If you have access to the data, it would be useful to see what the numbers for the previous 5 or 10 years would look like on this spreadsheet, as a validation of your model.

Fred Buhler

While I agree that our focus should be on national debt service to GDP, it is also important to understand the structure of maturing debt. When does it mature, who is holding our paper, and are they likely to refinance it? In the past, as debt has matured it was easy to refinance it with a new issue; in effect roll it over. However, as some of our key creditors, read China, are less inclined to continue purchasing our paper at current levels, there is a strong probability that we will have to pay some of this paper off. Or dramatically increase the yield, to make it more attractive. Either scenario is unattractive.

George Rebane

Wayne, I'll look for such numbers and hope that you will too. The model, of course, is a 'toy model' - reality will be more complex as I mention in the post. But even this model, on the face of it, contains the major financial factors that determine the impact that national debt will have on a country with the user input GDP growth rate and aggregate tax rate.
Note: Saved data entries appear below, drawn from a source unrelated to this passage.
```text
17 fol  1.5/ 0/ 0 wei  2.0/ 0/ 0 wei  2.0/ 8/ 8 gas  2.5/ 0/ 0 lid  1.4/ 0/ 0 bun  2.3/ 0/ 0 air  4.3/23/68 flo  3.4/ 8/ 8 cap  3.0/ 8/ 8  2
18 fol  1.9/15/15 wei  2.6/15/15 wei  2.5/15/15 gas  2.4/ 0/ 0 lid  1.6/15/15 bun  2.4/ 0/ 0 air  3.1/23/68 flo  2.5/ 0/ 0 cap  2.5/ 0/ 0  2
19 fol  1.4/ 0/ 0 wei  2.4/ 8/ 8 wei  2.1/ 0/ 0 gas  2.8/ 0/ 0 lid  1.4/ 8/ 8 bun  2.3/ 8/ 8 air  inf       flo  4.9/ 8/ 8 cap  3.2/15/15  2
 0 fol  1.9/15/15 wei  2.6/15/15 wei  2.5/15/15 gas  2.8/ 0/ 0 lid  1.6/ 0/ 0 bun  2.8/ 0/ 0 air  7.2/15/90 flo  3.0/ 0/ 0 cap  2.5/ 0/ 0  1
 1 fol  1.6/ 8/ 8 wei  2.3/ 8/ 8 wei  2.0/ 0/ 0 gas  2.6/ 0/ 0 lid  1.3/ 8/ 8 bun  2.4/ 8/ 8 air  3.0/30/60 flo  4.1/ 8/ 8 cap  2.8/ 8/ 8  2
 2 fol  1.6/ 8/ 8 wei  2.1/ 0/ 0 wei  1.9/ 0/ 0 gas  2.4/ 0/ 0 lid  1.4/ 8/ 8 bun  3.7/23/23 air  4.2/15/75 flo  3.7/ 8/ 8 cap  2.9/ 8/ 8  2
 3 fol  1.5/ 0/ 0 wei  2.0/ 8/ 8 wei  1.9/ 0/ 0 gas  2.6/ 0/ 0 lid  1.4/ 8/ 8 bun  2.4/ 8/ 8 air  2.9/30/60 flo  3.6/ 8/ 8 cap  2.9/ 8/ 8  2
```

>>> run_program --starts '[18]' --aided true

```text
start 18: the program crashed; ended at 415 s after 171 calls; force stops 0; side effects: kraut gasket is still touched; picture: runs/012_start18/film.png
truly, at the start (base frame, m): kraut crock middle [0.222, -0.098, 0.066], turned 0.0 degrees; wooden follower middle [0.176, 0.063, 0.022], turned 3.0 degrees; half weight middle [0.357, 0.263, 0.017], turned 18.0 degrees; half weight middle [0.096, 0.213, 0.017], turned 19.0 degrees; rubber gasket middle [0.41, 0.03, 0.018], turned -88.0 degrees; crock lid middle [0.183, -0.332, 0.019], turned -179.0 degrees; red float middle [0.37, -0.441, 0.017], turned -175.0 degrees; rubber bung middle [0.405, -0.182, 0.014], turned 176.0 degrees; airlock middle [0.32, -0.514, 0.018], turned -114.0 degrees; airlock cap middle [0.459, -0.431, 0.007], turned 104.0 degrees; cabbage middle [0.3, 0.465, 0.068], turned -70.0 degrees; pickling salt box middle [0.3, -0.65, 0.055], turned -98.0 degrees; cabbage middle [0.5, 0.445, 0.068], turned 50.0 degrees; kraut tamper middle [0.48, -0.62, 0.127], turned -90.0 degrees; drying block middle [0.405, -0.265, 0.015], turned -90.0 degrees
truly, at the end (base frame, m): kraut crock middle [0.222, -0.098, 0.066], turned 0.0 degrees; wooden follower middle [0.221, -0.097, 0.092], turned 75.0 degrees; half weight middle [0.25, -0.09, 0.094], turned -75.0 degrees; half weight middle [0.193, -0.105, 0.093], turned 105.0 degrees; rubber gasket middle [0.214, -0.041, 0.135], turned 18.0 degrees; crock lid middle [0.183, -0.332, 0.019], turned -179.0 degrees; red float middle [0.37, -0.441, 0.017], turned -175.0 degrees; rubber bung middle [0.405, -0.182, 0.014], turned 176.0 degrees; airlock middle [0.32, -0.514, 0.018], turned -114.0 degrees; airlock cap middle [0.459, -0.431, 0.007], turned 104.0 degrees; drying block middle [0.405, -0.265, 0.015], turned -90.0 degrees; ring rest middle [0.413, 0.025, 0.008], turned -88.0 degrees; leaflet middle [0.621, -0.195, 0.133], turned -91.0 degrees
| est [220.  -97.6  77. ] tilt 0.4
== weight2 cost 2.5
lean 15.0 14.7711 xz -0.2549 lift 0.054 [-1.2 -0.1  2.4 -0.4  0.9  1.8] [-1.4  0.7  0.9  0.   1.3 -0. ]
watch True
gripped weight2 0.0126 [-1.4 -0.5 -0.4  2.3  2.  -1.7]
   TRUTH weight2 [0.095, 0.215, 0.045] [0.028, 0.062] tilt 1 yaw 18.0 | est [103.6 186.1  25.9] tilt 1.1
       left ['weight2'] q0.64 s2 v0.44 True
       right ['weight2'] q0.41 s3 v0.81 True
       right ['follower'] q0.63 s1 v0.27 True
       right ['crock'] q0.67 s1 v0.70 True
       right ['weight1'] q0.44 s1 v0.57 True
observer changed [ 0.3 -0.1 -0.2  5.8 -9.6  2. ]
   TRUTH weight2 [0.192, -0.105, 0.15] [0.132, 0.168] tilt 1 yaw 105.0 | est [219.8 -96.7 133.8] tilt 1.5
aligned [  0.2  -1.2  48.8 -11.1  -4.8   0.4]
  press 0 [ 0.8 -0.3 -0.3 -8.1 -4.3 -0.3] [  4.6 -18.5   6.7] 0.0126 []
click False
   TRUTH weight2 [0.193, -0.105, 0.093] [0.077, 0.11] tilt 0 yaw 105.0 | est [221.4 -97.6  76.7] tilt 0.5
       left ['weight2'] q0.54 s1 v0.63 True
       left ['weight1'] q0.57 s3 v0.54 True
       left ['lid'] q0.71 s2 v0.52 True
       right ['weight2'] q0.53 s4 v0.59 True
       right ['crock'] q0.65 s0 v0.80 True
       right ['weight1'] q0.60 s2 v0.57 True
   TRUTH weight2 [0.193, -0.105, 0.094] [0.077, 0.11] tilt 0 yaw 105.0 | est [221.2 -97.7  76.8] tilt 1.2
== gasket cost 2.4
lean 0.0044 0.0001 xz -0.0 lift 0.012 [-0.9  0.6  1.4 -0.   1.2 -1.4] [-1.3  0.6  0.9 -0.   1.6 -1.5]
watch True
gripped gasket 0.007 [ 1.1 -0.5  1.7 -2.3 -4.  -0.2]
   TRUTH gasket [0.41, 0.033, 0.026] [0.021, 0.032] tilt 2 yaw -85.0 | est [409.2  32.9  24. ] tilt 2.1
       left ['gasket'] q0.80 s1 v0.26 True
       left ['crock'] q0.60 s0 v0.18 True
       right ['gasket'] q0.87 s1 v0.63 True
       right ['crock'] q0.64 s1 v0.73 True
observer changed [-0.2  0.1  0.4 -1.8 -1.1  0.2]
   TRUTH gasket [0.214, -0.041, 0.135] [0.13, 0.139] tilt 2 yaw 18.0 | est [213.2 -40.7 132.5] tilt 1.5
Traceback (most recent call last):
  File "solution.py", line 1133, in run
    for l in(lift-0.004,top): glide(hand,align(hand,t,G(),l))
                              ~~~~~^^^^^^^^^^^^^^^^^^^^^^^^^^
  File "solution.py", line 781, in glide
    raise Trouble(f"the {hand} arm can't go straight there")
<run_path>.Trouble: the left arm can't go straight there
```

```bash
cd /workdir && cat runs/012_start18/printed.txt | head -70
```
Fred, I agree with your finer points. Those factors can be represented in this simple (i.e. 'toy') model by appropriately modifying the interest rate that is needed to service the riskier loans that will be made to us. As an international banker, you could probably enlighten us with how our vaunted 'risk free' interest on Treasuries will be affected as our debt service to GDP ratio grows.

Fred Buhler

Interesting point. And of course, Treasuries are always referred to as the "risk free" basis for pricing other transactions. However, I have always argued there is no such thing as "risk free". Whether it is default or pricing related risk, there is always risk. Similar to our state, as the perception of risk increases, so the pricing increases.